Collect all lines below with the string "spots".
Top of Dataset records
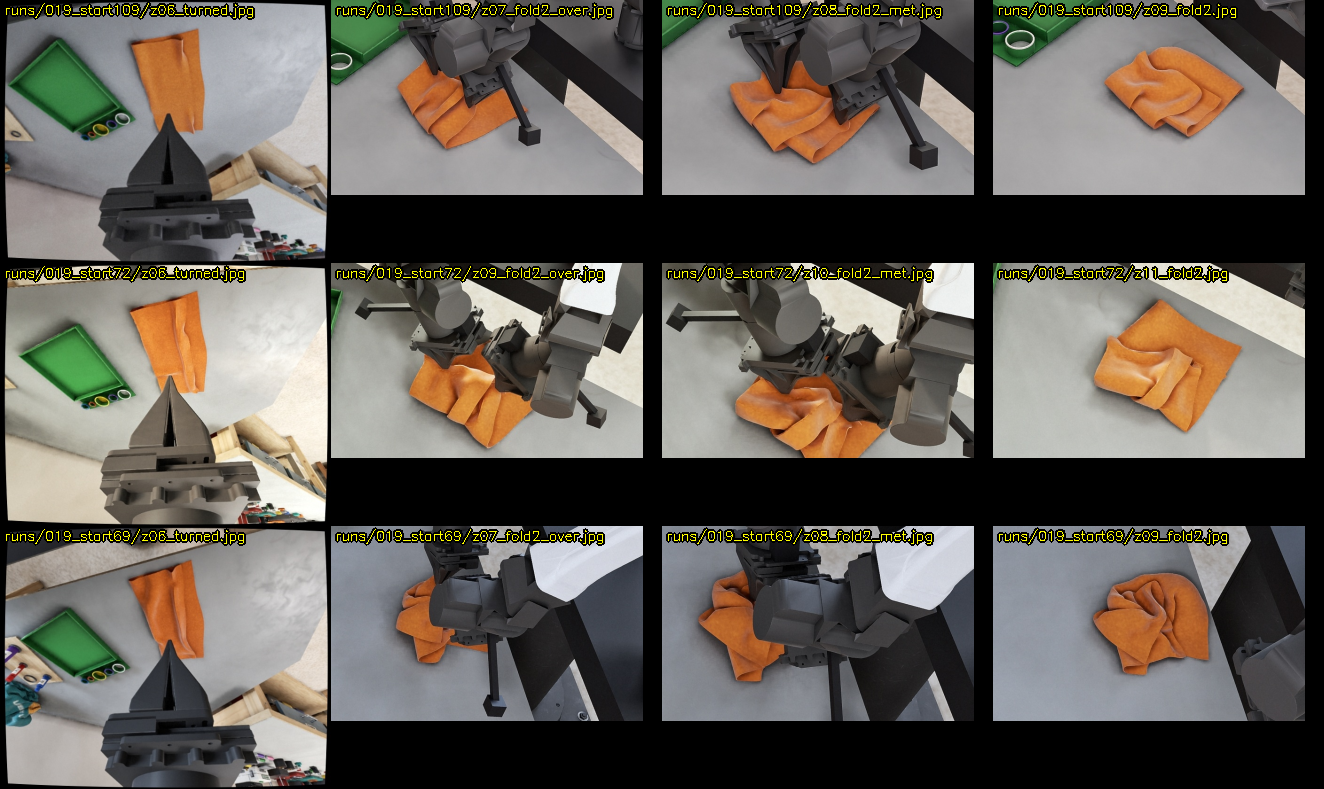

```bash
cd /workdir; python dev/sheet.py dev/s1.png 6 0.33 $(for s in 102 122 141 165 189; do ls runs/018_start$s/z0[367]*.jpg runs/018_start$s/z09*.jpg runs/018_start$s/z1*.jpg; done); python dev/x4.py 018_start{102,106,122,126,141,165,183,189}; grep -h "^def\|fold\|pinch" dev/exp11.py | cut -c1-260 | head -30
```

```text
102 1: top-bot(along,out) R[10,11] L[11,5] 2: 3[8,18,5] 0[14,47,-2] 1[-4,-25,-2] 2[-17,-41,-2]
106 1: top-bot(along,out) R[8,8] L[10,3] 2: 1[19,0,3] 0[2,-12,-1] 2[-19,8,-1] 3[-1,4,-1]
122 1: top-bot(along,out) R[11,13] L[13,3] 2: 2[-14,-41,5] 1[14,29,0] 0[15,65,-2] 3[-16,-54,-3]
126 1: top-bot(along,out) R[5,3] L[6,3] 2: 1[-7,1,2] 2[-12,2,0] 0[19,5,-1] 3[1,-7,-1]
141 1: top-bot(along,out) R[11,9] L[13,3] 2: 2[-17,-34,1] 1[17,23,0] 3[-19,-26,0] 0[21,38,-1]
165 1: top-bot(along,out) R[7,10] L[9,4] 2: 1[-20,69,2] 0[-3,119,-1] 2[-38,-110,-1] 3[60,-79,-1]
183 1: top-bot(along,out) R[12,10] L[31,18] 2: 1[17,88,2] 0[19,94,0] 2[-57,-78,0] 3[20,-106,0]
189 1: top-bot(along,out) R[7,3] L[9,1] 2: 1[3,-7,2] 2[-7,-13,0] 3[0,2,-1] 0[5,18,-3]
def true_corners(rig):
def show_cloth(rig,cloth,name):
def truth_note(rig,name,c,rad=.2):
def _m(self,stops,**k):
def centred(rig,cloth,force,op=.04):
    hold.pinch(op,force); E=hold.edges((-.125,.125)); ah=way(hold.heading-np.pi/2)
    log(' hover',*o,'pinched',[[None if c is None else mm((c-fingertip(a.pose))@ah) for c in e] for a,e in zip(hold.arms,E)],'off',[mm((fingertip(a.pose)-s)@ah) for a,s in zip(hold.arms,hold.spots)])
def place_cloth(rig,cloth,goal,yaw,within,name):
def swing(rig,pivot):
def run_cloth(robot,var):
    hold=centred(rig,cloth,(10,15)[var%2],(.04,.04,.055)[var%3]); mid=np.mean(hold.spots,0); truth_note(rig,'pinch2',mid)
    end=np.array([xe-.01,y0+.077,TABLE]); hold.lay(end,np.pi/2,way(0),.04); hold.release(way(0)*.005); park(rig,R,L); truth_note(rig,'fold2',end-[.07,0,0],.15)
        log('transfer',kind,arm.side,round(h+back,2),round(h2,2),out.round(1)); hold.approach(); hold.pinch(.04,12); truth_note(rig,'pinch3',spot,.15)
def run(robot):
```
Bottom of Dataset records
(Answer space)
    log(' hover',*o,'pinched',[[None if c is None else mm((c-fingertip(a.pose))@ah) for c in e] for a,e in zip(hold.arms,E)],'off',[mm((fingertip(a.pose)-s)@ah) for a,s in zip(hold.arms,hold.spots)])
    hold=centred(rig,cloth,(10,15)[var%2],(.04,.04,.055)[var%3]); mid=np.mean(hold.spots,0); truth_note(rig,'pinch2',mid)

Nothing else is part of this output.